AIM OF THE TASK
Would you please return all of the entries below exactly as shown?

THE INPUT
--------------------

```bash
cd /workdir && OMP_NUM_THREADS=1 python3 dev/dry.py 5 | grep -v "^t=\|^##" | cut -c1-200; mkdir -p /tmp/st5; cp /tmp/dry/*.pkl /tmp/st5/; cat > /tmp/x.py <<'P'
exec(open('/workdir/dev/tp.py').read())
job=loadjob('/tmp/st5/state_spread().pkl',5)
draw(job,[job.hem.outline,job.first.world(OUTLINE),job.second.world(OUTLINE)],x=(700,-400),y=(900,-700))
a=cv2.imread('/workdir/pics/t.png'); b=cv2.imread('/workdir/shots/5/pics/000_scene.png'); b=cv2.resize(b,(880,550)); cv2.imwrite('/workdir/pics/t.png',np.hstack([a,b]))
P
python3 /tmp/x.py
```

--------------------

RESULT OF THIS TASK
```bash
cd /workdir && OMP_NUM_THREADS=1 python3 dev/dry.py 5 | grep -v "^t=\|^##" | cut -c1-200; mkdir -p /tmp/st5; cp /tmp/dry/*.pkl /tmp/st5/; cat > /tmp/x.py <<'P'
exec(open('/workdir/dev/tp.py').read())
job=loadjob('/tmp/st5/state_spread().pkl',5)
draw(job,[job.hem.outline,job.first.world(OUTLINE),job.second.world(OUTLINE)],x=(700,-400),y=(900,-700))
a=cv2.imread('/workdir/pics/t.png'); b=cv2.imread('/workdir/shots/5/pics/000_scene.png'); b=cv2.resize(b,(880,550)); cv2.imwrite('/workdir/pics/t.png',np.hstack([a,b]))
P
python3 /tmp/x.py
```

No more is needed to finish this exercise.